Флори набросилась на еду, как волчонок, и одним глотком выпила всю шипучку. Она уже выспалась, была готова к началу нового дня, глаза гуляли по убогой, но уже привычной комнатенке,: отцовская одежда свалена на спинку стула, лучик света, пробившись сквозь плотно-белое окно, блеснул на хромированной решетке магазинной тележки со спящим Арти, затем поймал отражение тумбочки и зеленый квадратный предмет с красным бантом.
– Что это? – осторожно спросила девочка.
– А ты как думаешь? На что похоже?
– На подарок. – От смущения, что вообще осмелилась произнести это слово, она спрятала лицо в одеяло.
– Это и есть подарок. Смотри. – Соня перегнулась через Джо, и дала зеленый аккордеон Флори в руки, отстегнула ремешки, провела детской ладошкой по мехам, нажала на кнопки.
– Это кордион. Такой маленький. Мама, а где клавиши?
– У него нет клавиш. Только кнопки. Твоя мама как раз на таком училась играть. Слушай. Она пробежалась по клавишам, наигрывая «Черная овечка, бе-бе-бе, где же твоя шерстка?»
– Это мне, мама? Это мне подарок?
– Да. Тебе.
Небо нависало тучами, темными от нового снега, и Джо гнал машину, надеясь уехать как можно дальше до того, как повалит. Дорогу почистили, но остался коварный лед. Обогреватель снова капризничал, и Соня, все той же кухонной лопаткой, которую Джо всегда держал на приборной доске, соскребала ледяные стружки с лобового и боковых стекол.
– Это? Этот город, «Морли, шесть миль»?
– Тут была забегаловка. Где мы ели пирог.
– И там у нас сперли аккордеоны. Ставлю сотню баксов, полиция знает, где искать этих пацанов.
– Джо, ты же не видел никаких пацанов.
– А чего мне на них смотреть?

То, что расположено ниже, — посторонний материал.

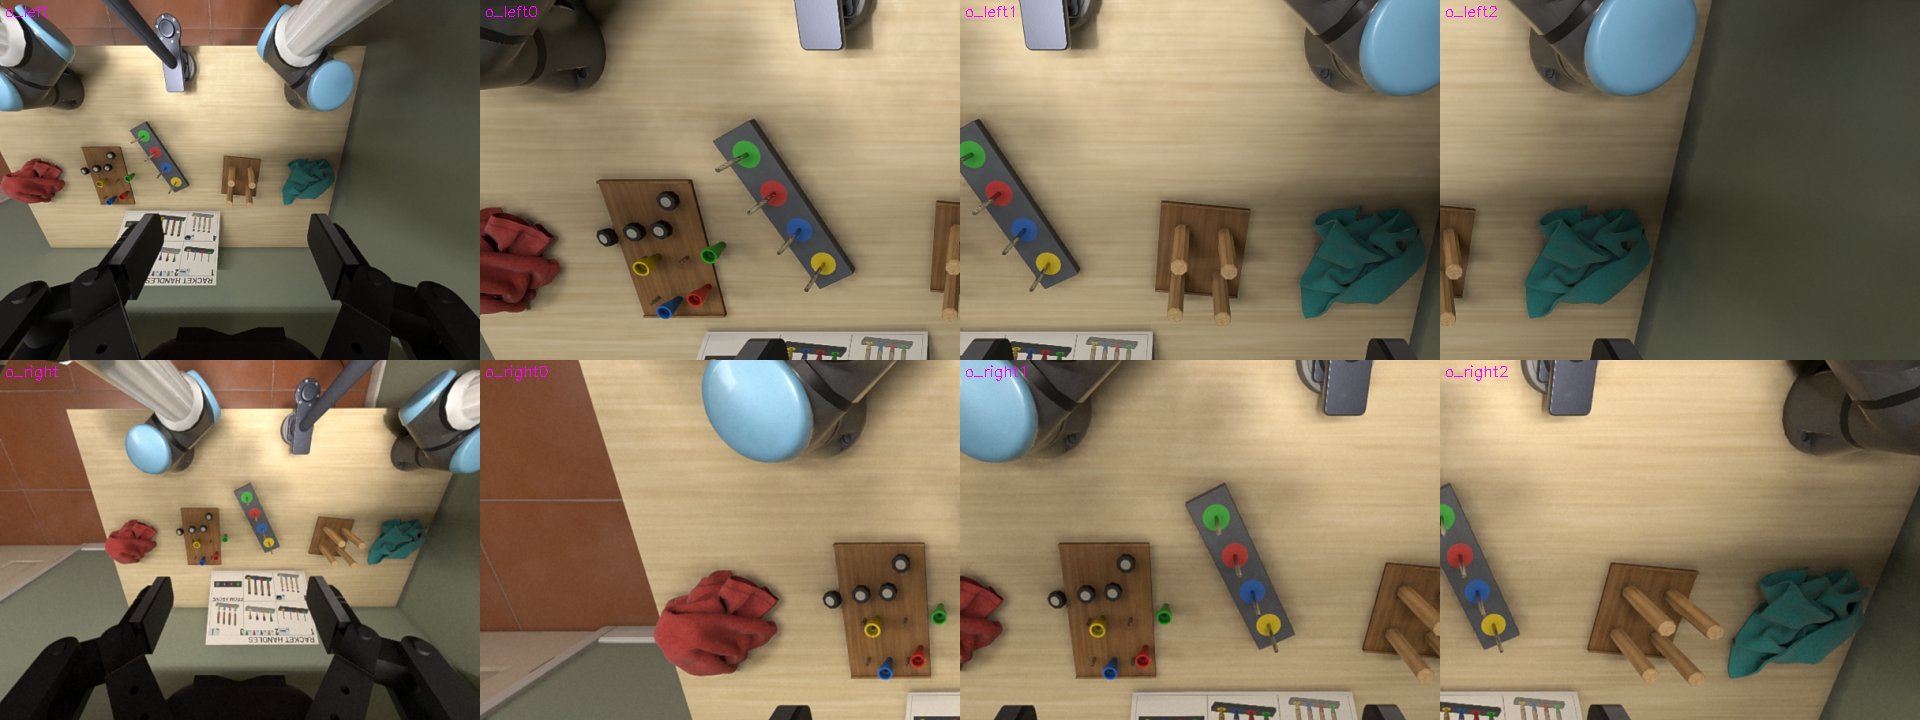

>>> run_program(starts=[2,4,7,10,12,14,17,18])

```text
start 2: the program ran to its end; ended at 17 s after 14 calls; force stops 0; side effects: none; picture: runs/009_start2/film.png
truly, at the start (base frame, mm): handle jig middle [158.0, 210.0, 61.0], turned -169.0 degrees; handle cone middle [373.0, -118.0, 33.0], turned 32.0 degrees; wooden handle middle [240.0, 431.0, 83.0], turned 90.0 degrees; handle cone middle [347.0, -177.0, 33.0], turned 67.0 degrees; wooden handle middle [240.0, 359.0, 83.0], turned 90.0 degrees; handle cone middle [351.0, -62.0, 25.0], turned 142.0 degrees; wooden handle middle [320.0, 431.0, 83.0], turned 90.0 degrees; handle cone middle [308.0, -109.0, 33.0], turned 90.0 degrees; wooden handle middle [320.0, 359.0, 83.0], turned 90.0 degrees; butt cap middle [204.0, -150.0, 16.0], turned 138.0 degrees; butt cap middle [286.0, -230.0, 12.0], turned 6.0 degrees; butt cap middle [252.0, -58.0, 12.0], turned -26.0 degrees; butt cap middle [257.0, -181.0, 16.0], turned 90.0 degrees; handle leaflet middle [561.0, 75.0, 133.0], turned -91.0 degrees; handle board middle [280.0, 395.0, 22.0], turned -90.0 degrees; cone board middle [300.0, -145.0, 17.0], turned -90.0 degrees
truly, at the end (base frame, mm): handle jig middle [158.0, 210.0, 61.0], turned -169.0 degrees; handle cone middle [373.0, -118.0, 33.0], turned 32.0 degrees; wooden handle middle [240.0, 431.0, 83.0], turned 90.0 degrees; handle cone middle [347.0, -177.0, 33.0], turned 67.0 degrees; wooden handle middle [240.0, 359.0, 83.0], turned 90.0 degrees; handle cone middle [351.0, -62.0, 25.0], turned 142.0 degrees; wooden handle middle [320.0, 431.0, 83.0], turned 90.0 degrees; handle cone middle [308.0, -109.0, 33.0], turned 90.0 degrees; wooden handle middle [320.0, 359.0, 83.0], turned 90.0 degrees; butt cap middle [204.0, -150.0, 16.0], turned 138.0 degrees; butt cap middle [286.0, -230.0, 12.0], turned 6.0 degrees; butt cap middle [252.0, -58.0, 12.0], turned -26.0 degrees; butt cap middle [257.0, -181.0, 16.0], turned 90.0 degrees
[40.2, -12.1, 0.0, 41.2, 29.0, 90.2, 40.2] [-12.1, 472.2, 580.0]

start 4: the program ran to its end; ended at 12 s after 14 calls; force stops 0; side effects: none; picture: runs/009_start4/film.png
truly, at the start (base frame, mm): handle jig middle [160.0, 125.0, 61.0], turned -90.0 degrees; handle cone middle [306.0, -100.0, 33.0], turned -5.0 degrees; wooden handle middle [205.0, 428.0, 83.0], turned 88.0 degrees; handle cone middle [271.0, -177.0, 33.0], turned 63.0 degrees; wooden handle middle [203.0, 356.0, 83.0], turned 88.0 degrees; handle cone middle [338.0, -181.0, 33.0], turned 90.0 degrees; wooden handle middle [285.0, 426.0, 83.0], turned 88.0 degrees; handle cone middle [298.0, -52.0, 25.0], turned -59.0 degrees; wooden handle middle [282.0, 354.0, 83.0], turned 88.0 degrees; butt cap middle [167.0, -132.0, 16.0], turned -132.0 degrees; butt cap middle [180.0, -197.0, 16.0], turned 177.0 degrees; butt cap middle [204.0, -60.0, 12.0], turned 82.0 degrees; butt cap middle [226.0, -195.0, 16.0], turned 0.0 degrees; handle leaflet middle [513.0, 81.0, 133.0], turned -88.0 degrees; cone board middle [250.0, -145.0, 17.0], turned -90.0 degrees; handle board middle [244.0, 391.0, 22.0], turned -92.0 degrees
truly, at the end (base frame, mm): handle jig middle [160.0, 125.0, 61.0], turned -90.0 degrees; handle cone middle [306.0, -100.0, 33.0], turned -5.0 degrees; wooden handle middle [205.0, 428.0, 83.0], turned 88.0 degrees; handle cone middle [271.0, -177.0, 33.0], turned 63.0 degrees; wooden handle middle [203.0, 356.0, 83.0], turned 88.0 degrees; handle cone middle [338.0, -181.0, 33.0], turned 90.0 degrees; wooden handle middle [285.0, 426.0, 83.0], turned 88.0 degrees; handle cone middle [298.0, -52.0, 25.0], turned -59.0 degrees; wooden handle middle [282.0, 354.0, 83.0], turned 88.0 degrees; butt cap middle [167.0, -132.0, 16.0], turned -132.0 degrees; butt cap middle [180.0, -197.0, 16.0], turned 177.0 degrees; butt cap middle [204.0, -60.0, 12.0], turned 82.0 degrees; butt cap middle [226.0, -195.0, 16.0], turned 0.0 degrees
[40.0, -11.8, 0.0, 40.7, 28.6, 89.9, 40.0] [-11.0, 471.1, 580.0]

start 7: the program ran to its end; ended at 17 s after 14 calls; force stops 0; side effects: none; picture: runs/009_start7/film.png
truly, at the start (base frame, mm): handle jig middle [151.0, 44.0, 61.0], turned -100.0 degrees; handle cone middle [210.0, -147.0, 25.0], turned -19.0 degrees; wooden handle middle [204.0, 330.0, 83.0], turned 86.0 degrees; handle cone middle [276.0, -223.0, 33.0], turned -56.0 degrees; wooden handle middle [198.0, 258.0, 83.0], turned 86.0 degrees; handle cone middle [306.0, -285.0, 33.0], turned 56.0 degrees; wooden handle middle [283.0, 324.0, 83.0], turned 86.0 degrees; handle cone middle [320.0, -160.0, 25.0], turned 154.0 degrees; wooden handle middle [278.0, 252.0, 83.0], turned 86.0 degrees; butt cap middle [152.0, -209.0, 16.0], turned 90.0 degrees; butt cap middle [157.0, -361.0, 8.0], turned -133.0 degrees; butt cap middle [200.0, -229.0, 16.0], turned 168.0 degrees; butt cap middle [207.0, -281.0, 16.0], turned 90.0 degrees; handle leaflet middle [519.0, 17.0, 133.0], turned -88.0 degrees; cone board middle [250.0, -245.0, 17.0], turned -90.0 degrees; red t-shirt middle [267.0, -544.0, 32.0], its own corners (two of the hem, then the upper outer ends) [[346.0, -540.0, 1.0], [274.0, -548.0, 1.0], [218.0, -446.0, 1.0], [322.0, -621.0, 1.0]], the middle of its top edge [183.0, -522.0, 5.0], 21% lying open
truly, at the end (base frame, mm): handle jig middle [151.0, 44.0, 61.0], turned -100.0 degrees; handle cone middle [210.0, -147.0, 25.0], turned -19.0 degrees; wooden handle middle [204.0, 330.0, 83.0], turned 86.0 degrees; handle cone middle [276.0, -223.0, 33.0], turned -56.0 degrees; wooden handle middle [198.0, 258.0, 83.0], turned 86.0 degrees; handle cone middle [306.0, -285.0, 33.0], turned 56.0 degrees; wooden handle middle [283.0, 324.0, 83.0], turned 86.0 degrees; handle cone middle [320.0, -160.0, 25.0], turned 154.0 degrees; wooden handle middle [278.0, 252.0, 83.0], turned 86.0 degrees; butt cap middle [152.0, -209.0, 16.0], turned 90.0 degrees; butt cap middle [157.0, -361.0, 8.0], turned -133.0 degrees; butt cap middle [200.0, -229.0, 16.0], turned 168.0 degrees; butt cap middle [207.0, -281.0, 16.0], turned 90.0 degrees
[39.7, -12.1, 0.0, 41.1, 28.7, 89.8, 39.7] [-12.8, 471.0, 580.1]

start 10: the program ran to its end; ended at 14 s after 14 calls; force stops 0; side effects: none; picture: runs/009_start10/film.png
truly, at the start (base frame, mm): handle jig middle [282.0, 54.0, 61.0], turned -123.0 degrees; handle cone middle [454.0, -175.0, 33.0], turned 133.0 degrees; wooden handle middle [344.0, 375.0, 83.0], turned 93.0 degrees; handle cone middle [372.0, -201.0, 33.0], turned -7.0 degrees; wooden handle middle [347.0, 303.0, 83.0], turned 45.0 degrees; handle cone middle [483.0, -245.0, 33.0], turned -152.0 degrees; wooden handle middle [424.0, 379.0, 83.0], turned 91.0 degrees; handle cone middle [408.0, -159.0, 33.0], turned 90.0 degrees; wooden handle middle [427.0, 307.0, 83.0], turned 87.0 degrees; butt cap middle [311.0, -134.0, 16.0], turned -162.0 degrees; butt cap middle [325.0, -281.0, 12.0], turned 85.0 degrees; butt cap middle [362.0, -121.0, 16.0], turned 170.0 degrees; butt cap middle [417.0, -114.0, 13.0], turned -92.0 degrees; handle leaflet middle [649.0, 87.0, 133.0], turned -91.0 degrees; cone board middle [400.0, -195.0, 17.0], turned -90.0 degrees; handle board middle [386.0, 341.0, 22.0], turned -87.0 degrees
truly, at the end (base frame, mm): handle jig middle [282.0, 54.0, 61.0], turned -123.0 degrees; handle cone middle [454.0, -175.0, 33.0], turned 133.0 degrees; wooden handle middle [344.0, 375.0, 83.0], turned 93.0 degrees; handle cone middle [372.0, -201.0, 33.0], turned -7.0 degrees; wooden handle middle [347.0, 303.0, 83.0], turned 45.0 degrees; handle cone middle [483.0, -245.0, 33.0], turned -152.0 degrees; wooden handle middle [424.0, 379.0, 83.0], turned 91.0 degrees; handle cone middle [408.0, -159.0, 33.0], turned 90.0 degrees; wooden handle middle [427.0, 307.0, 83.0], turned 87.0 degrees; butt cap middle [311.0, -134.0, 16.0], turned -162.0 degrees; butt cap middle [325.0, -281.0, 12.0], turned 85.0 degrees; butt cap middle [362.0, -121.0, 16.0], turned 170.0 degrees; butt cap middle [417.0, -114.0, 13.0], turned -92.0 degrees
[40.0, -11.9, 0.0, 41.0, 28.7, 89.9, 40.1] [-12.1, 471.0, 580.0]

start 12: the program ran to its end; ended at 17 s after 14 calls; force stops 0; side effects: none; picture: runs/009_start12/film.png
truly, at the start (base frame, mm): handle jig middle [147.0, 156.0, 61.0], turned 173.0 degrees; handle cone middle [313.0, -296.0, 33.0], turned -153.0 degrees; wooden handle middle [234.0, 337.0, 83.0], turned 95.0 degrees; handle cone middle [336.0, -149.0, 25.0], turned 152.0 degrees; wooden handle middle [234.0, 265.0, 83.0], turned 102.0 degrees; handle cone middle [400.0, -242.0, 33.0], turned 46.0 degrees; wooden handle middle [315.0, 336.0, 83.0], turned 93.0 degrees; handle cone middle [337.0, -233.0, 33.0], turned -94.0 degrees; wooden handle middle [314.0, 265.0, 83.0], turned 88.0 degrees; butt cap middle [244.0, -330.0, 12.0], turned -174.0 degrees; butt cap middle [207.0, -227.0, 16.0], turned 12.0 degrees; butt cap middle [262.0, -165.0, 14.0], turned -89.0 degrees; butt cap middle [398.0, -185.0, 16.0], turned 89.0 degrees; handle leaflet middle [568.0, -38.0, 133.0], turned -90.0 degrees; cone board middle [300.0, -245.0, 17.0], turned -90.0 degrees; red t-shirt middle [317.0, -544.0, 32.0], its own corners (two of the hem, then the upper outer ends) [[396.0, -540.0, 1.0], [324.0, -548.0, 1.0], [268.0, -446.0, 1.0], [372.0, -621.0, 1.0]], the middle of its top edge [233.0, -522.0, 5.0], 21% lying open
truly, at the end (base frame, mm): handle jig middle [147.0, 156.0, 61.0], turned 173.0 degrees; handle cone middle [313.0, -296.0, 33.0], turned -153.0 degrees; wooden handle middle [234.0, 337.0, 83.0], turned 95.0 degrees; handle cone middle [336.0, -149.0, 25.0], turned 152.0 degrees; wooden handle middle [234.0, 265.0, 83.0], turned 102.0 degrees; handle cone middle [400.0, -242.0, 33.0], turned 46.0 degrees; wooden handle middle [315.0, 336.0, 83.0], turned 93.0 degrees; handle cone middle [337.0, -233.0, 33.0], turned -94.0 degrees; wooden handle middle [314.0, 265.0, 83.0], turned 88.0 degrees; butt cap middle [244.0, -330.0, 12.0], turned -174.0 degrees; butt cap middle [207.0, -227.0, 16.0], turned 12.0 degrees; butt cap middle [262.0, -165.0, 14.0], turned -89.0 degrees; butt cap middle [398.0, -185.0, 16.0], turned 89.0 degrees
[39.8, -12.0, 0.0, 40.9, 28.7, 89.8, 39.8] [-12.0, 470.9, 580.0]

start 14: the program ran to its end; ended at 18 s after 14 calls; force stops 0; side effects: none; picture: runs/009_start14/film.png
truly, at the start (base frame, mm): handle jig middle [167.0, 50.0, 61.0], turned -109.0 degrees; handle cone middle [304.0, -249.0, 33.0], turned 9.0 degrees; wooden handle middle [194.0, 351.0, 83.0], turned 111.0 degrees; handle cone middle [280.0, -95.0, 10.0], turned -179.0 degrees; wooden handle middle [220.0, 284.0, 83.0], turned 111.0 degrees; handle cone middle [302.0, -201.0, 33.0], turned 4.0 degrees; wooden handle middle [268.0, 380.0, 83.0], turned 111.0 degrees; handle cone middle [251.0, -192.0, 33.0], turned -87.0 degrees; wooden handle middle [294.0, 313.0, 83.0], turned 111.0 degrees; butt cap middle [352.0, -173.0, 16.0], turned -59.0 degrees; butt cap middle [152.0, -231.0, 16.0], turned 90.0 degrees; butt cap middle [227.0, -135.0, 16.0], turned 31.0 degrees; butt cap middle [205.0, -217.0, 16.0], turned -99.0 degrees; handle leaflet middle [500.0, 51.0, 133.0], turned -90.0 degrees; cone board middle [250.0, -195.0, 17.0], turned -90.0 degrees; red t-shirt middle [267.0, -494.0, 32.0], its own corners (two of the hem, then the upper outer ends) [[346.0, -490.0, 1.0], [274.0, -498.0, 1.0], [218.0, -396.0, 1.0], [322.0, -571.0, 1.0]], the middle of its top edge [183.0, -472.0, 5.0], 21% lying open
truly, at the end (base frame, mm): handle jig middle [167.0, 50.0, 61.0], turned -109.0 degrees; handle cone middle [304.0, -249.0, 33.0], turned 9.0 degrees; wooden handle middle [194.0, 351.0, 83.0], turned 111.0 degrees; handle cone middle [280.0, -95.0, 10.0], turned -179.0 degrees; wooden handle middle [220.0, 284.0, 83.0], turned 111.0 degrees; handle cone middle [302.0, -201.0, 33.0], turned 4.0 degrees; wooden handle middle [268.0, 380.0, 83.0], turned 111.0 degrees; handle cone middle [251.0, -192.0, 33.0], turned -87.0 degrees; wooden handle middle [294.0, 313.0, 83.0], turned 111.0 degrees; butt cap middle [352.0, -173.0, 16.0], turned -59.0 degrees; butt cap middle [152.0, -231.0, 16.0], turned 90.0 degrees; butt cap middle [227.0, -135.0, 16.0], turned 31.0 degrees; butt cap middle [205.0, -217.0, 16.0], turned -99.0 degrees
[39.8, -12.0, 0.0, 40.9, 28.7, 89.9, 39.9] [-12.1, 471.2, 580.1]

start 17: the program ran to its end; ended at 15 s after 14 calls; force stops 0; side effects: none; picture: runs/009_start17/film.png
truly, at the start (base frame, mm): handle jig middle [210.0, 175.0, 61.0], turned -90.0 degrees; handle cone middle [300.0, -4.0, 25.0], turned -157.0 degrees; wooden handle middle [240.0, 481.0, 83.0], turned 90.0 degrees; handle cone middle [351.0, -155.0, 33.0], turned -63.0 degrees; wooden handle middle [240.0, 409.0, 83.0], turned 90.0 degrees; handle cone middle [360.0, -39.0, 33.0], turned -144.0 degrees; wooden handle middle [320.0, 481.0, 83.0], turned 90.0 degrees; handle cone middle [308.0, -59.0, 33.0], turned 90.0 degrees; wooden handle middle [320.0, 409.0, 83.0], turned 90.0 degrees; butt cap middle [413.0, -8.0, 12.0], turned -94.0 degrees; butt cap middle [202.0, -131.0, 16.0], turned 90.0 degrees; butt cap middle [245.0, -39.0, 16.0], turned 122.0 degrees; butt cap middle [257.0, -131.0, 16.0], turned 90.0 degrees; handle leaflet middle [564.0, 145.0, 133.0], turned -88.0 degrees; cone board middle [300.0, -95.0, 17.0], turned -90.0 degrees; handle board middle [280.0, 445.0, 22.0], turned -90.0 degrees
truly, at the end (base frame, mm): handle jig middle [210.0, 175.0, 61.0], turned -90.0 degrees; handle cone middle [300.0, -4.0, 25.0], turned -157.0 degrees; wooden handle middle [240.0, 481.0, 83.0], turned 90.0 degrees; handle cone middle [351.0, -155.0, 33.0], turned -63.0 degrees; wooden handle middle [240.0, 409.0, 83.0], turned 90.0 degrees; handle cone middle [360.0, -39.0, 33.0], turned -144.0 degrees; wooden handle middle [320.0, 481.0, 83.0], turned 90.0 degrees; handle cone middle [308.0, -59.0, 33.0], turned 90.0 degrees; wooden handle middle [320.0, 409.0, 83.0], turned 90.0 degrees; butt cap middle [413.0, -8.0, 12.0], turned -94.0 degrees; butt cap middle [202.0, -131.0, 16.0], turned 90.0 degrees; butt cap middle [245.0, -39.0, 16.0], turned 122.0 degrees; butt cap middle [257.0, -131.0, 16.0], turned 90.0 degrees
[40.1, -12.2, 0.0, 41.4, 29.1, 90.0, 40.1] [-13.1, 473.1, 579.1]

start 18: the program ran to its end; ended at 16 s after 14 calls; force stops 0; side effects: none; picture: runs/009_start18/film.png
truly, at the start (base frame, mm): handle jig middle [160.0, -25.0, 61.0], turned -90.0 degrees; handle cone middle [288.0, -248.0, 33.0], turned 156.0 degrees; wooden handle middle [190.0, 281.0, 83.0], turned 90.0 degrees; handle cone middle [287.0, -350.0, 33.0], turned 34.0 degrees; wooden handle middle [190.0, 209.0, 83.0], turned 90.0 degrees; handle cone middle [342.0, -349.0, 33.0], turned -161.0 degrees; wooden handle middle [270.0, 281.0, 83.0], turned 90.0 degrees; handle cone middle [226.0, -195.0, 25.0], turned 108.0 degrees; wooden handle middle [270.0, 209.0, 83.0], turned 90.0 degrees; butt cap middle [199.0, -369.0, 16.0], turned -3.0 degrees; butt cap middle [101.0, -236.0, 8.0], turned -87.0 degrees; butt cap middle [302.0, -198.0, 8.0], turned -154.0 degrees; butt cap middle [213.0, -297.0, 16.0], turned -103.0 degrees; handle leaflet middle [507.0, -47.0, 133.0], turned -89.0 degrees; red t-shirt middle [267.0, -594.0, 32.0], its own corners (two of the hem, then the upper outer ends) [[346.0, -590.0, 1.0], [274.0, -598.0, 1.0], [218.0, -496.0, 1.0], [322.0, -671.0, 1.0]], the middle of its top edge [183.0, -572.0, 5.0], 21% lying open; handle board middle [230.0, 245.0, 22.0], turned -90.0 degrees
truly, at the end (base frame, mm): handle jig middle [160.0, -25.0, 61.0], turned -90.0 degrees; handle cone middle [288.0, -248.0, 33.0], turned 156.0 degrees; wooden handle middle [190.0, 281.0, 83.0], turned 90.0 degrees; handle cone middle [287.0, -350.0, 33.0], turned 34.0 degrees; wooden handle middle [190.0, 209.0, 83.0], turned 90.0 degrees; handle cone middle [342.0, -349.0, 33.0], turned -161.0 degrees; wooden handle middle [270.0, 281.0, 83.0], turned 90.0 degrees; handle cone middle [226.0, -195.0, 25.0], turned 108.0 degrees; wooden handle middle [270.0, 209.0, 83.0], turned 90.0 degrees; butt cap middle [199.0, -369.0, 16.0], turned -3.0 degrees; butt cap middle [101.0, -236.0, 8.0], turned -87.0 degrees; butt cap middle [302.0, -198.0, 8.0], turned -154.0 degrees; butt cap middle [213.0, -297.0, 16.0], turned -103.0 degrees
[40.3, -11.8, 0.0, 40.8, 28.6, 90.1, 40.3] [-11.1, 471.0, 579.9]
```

То я не знаю этих проклятых ниггеров и ихних жирных боссов, бабки на дурь, небось, понадобились. Кто, черт побери, еще будет таскать у людей аккордеоны?
Они пересекли черту города: щебенка со складками льда, невзрачные магазинчики, цементные дорожки перед домами делят пополам квадратные площадки снега, седаны, гаражи на одну машину, бесполезные баскетбольные кольца над открытыми дверьми. Они уткнулись в хвост здоровенного трейлера, заклеенного эмблемами штатов, в которых тот успел побывать; Джо подъехал поближе и разглядел красно-желтую надпись «Флорида – наш солнечный дом», посередине задней двери, над колышущейся занавеской и закрытым жалюзи – улыбающееся личико солнца странно контрастировало с похожим на мошонку силуэтом какого-то другого штата.